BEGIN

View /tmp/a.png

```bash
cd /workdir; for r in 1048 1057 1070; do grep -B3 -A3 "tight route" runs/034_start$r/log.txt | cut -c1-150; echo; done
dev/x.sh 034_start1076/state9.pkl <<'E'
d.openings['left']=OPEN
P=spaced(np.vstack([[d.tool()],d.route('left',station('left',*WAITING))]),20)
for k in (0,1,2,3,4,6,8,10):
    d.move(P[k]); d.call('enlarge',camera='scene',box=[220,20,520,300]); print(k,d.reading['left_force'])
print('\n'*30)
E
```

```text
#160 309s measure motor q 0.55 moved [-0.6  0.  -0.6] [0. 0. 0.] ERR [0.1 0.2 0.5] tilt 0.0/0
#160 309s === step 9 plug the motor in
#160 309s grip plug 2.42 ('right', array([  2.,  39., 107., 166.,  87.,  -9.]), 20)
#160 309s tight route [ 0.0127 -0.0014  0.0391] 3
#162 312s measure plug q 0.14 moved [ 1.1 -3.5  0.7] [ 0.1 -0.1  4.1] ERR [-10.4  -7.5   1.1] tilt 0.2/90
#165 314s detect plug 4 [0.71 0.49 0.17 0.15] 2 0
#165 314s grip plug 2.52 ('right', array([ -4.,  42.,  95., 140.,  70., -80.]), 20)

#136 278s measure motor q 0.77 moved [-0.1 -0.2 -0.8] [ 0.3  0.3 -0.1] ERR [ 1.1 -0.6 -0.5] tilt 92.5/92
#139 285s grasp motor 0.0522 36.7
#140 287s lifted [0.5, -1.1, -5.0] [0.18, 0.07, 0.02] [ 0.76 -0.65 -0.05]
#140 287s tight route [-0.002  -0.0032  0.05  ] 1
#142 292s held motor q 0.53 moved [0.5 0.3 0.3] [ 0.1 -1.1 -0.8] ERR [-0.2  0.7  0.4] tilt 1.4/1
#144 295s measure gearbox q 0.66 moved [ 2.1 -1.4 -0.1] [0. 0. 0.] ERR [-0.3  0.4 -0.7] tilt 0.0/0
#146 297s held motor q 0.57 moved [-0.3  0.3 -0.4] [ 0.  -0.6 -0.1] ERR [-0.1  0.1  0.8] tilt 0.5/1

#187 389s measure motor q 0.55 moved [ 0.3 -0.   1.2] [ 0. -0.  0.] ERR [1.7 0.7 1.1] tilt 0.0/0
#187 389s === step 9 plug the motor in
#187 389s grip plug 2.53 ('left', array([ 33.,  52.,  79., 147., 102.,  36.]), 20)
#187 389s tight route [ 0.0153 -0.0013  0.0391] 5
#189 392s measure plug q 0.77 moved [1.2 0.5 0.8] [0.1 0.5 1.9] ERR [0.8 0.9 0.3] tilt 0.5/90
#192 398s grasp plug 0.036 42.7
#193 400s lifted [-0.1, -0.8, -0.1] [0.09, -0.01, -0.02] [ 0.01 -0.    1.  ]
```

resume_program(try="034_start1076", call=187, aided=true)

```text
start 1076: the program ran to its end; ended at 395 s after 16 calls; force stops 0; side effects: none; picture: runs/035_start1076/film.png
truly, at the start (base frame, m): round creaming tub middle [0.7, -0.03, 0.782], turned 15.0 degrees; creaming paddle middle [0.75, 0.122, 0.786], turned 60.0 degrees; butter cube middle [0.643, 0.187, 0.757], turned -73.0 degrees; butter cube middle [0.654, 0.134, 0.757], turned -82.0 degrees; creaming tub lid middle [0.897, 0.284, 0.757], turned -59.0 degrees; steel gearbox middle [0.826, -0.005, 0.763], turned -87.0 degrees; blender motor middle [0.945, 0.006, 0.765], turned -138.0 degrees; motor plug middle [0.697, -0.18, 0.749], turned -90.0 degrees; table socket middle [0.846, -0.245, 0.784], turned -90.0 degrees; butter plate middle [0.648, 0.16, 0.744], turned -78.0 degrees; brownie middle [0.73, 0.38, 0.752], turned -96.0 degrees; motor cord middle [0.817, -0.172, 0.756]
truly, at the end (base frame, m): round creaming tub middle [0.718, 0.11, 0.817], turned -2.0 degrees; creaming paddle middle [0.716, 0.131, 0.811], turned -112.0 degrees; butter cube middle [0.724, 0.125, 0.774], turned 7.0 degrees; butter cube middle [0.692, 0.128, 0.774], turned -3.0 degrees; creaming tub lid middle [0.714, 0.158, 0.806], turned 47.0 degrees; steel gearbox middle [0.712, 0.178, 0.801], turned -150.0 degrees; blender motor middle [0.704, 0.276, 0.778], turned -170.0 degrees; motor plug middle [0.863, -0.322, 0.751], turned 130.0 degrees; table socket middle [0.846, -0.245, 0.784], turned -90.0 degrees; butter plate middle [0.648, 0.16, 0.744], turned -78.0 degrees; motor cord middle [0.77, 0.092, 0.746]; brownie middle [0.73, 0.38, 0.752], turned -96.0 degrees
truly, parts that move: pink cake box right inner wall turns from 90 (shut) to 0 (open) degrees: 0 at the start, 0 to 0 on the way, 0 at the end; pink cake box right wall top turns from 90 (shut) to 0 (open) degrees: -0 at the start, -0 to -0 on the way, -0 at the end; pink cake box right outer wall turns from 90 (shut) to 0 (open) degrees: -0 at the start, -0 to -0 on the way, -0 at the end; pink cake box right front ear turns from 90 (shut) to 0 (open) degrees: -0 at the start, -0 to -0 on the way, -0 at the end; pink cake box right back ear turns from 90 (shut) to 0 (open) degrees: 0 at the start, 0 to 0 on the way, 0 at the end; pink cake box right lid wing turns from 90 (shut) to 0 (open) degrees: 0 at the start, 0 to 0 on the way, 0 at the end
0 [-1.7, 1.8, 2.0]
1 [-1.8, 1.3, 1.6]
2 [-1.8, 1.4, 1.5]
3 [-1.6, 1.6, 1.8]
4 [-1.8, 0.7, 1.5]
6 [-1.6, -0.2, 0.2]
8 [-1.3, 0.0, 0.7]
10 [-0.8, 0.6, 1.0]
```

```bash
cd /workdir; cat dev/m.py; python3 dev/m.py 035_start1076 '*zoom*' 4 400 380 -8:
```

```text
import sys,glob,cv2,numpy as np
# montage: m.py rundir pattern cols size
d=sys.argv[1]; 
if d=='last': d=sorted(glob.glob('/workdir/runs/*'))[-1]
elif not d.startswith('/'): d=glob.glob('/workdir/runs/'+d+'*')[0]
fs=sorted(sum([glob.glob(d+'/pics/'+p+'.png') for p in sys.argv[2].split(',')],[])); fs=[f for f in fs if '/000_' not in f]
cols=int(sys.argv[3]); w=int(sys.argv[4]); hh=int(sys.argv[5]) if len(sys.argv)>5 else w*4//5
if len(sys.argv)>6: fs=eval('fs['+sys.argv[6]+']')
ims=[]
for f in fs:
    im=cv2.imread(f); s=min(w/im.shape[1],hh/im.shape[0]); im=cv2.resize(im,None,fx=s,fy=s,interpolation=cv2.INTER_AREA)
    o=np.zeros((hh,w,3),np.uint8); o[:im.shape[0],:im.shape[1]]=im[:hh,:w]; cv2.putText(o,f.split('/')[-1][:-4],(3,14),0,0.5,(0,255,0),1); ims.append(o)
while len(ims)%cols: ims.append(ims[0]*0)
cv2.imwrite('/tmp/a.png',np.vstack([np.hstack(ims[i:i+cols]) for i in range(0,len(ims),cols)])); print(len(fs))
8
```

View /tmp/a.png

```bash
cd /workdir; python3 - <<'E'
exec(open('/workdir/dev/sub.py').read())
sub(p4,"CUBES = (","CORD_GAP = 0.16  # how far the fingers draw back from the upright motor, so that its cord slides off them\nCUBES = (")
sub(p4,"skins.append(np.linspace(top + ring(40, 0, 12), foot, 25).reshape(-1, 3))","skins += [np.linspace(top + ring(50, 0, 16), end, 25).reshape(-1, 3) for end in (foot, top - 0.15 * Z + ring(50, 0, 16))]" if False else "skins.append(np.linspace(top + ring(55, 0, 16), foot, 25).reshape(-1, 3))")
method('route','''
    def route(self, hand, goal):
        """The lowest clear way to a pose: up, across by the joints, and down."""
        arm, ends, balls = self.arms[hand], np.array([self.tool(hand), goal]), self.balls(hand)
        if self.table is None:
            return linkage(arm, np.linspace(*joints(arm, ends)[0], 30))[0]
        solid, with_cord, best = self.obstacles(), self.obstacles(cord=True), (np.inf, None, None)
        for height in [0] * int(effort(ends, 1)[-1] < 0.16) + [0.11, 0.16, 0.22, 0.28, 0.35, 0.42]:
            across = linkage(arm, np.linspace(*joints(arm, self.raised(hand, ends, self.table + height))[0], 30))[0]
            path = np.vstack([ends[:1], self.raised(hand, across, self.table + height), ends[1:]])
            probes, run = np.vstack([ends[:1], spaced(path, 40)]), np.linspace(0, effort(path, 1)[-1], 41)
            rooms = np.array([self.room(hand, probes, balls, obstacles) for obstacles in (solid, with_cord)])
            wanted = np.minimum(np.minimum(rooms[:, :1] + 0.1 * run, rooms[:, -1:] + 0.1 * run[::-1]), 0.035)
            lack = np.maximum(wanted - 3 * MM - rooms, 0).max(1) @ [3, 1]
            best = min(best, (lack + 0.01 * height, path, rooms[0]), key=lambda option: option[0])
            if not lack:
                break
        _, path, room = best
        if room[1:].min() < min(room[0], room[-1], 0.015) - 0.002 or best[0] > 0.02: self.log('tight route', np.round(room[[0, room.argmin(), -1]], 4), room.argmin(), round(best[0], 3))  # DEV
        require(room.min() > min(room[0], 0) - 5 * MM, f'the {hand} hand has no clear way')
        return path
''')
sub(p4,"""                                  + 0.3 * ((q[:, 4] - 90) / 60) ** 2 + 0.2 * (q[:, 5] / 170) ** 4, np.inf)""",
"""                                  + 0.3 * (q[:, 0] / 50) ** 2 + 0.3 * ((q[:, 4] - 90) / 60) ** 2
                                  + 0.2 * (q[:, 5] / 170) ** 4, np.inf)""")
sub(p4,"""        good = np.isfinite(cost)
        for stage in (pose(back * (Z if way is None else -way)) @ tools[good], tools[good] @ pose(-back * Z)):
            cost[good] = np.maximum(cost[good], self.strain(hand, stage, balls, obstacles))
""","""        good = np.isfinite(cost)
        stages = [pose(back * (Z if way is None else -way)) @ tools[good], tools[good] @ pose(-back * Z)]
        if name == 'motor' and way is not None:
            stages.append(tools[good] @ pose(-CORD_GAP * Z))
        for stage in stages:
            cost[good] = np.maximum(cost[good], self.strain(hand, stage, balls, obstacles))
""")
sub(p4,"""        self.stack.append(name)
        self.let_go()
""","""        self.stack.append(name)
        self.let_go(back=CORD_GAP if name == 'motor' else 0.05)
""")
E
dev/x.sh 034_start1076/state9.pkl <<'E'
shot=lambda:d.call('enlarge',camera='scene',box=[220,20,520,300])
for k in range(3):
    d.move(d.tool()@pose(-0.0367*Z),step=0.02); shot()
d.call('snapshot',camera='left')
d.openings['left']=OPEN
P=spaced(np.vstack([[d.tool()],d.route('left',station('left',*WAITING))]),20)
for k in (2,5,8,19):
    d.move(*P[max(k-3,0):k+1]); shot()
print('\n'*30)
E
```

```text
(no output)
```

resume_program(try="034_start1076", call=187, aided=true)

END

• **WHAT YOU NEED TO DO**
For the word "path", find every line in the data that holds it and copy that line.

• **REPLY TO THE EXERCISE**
            path = np.vstack([ends[:1], self.raised(hand, across, self.table + height), ends[1:]])
            probes, run = np.vstack([ends[:1], spaced(path, 40)]), np.linspace(0, effort(path, 1)[-1], 41)
            best = min(best, (lack + 0.01 * height, path, rooms[0]), key=lambda option: option[0])
        _, path, room = best
        return path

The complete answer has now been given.